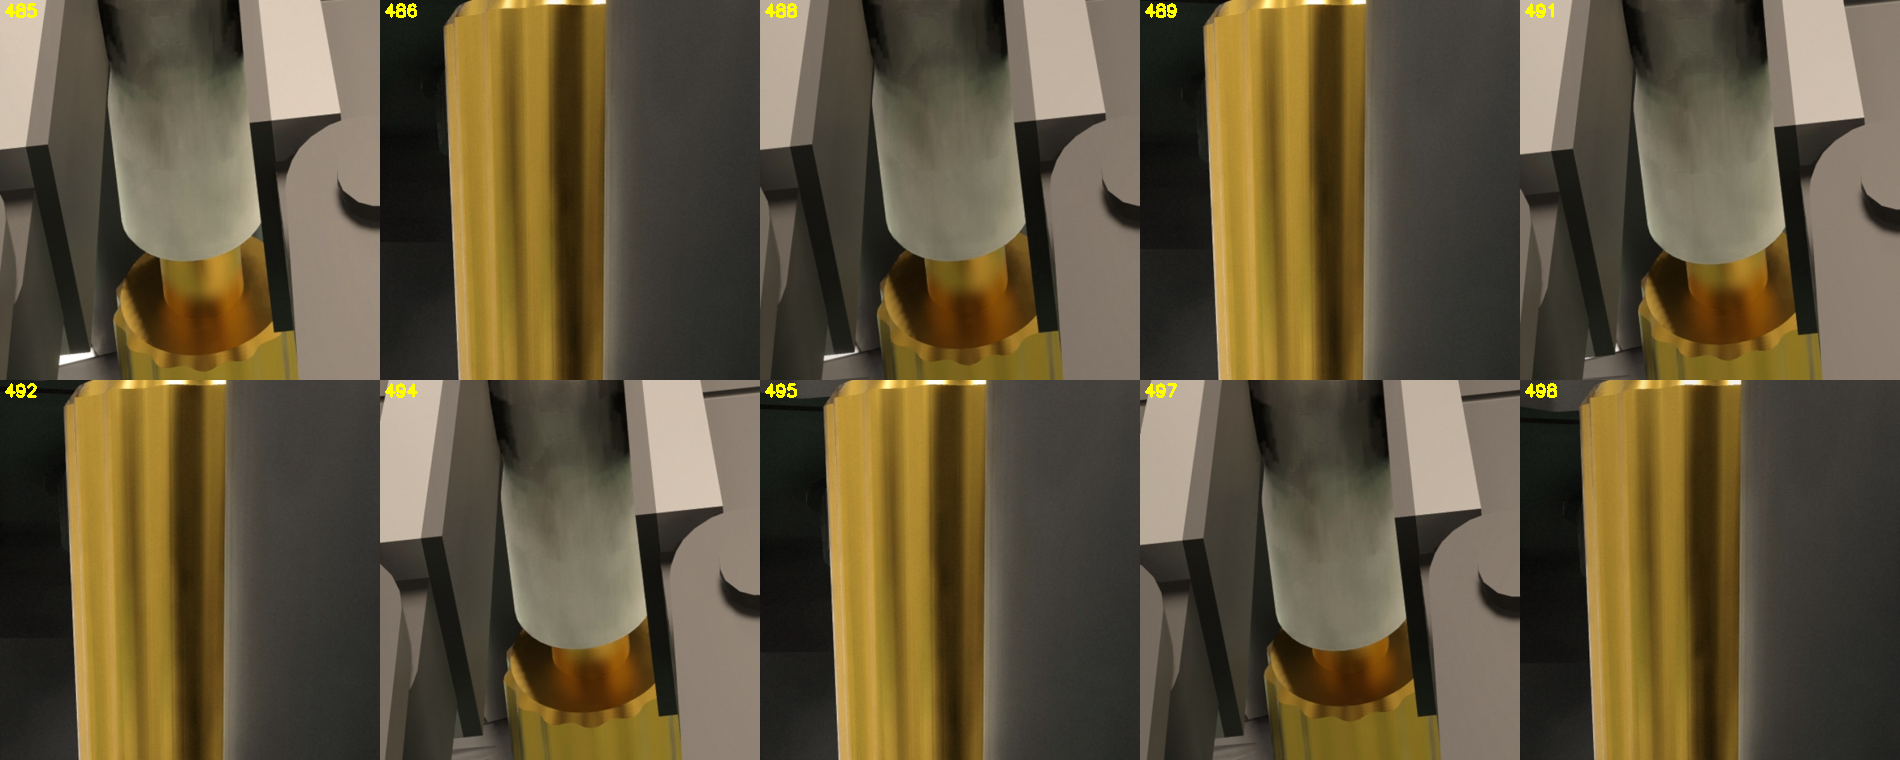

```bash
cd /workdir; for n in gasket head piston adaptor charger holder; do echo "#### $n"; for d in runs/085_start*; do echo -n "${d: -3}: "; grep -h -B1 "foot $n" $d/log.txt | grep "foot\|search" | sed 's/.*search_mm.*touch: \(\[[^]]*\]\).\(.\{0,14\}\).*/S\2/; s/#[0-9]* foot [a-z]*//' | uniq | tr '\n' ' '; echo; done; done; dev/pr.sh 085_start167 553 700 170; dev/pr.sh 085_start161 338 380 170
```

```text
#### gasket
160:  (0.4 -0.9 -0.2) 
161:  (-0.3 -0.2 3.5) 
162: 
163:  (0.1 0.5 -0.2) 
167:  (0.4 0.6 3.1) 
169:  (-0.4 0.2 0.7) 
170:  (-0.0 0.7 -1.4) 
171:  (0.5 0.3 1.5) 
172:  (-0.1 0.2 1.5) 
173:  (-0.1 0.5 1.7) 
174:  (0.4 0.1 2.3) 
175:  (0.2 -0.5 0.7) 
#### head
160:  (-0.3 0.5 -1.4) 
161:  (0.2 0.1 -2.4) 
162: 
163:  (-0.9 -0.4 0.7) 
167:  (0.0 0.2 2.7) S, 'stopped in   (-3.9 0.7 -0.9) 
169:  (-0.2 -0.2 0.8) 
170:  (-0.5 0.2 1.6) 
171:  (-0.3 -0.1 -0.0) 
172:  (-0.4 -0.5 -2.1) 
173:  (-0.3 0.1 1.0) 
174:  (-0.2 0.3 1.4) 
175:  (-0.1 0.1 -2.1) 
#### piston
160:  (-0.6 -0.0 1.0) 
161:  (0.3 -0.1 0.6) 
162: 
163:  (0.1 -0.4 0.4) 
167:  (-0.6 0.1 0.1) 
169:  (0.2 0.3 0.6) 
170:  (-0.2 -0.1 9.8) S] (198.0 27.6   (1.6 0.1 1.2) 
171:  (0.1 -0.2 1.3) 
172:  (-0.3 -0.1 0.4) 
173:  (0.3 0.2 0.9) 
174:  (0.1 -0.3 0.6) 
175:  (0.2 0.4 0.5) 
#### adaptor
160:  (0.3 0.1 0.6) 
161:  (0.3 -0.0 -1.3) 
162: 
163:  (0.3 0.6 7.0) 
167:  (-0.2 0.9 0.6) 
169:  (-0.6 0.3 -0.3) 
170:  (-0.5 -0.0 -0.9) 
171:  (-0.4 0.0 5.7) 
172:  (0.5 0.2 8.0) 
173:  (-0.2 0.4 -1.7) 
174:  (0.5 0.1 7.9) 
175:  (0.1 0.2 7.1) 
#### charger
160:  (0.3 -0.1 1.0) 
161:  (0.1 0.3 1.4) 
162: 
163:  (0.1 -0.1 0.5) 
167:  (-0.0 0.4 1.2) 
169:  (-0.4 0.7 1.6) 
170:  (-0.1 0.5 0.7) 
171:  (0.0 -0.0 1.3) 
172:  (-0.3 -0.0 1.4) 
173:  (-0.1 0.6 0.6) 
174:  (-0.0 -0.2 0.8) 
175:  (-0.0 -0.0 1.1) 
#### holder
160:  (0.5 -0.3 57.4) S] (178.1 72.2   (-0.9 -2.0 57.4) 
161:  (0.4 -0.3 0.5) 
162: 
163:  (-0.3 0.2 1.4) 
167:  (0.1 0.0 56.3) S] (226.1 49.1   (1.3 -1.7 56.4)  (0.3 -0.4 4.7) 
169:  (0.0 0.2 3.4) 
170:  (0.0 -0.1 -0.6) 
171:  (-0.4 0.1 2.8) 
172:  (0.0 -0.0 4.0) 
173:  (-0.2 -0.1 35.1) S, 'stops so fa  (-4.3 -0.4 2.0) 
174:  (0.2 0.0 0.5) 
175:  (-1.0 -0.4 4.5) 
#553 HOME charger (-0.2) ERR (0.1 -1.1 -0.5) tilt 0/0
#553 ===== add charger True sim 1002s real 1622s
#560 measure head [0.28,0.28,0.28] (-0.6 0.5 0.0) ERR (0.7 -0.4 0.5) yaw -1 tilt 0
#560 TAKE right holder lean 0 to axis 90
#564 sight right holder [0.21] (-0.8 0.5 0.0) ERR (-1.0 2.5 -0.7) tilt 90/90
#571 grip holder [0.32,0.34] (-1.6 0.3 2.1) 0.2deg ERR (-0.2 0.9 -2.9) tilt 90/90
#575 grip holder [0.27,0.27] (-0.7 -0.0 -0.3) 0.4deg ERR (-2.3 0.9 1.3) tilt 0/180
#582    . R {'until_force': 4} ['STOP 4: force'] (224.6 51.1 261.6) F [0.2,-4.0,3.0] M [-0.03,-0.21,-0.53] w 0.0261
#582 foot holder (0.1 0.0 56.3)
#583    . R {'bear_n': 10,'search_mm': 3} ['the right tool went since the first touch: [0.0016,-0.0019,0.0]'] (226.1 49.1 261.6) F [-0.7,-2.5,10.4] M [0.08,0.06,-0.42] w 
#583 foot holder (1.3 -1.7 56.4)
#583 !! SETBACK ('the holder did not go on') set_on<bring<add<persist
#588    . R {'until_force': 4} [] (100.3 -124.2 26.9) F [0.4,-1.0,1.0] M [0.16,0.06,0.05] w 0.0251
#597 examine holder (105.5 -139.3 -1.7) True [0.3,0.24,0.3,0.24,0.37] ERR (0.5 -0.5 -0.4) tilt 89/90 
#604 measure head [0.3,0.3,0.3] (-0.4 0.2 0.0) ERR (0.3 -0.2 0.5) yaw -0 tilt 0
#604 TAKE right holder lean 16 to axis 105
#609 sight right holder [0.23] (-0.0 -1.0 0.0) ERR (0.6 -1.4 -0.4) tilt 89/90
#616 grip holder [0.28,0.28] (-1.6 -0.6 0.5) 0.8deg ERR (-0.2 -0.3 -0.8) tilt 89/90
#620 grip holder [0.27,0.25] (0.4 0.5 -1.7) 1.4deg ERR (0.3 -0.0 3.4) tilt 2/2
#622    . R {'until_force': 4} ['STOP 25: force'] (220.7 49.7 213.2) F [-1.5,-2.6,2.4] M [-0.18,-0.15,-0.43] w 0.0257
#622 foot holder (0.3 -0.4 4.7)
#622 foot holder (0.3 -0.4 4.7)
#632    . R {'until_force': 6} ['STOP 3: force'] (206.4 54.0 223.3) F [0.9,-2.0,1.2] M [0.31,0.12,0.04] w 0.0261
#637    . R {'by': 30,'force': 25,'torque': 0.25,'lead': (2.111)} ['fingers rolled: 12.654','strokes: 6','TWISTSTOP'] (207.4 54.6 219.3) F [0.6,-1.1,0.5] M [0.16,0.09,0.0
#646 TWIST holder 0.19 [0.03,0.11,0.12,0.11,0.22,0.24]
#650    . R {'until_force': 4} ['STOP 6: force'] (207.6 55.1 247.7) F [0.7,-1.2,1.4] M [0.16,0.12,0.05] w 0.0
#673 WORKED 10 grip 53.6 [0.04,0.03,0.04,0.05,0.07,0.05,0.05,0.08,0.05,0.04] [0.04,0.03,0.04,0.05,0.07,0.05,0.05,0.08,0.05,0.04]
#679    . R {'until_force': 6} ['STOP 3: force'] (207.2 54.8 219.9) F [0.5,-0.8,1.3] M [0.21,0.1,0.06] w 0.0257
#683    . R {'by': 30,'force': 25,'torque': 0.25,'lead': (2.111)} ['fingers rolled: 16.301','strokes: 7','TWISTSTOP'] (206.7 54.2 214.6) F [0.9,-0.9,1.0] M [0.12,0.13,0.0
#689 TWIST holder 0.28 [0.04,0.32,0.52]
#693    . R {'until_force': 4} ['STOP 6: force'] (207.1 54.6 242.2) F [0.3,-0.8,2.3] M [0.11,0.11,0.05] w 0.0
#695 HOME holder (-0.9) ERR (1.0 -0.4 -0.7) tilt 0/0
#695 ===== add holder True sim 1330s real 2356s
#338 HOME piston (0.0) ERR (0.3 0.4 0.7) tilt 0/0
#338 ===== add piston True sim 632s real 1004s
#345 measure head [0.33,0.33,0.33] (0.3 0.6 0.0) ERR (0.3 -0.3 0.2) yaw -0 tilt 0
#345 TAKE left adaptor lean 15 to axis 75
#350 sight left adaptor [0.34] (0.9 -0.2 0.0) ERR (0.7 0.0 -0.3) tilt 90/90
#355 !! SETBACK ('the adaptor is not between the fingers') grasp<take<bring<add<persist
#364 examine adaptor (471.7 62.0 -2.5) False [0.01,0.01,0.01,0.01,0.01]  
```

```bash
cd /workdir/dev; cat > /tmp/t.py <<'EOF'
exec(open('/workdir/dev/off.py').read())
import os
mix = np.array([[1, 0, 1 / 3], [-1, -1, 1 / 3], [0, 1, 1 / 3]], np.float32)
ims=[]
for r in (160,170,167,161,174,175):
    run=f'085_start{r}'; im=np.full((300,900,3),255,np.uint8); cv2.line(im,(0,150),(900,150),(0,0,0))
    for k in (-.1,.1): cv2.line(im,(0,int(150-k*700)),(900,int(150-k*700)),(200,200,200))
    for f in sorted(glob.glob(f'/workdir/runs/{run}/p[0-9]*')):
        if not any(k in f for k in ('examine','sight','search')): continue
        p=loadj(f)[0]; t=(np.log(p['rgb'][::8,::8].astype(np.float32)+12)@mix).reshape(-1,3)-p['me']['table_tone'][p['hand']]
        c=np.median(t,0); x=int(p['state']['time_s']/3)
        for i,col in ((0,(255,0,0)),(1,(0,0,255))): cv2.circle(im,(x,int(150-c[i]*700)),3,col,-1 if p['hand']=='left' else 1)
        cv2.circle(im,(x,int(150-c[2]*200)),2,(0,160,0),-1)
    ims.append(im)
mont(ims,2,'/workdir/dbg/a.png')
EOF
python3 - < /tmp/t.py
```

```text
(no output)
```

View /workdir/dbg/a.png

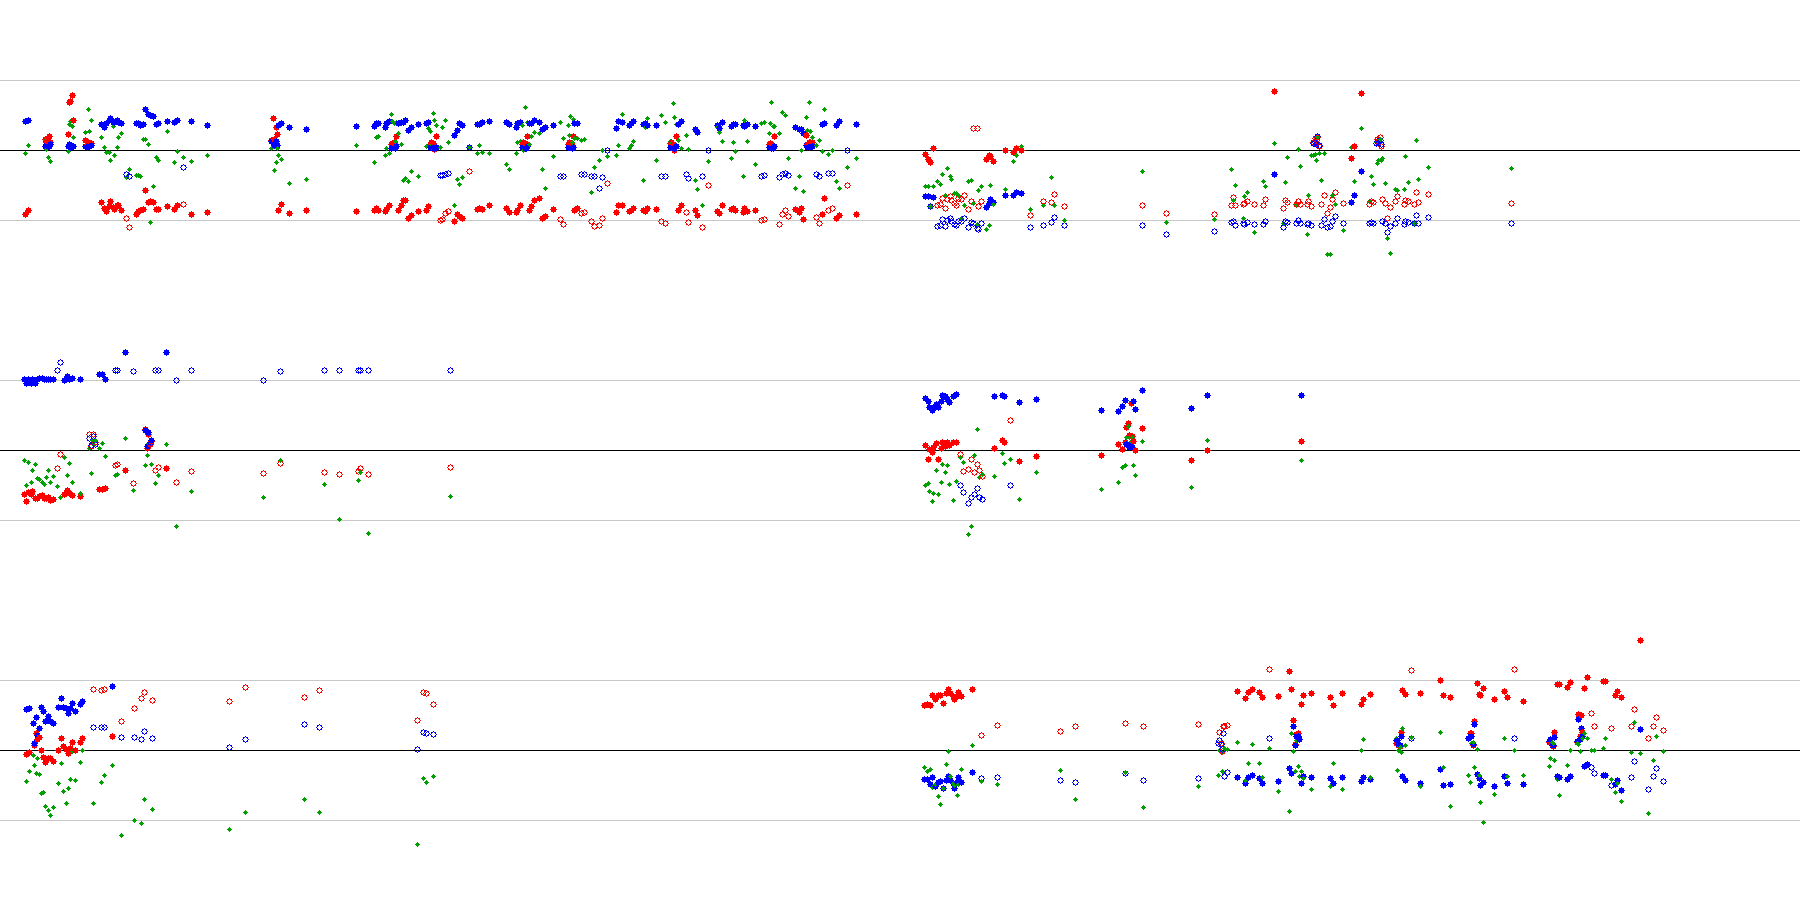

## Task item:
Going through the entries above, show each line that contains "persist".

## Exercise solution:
#583 !! SETBACK ('the holder did not go on') set_on<bring<add<persist
#355 !! SETBACK ('the adaptor is not between the fingers') grasp<take<bring<add<persist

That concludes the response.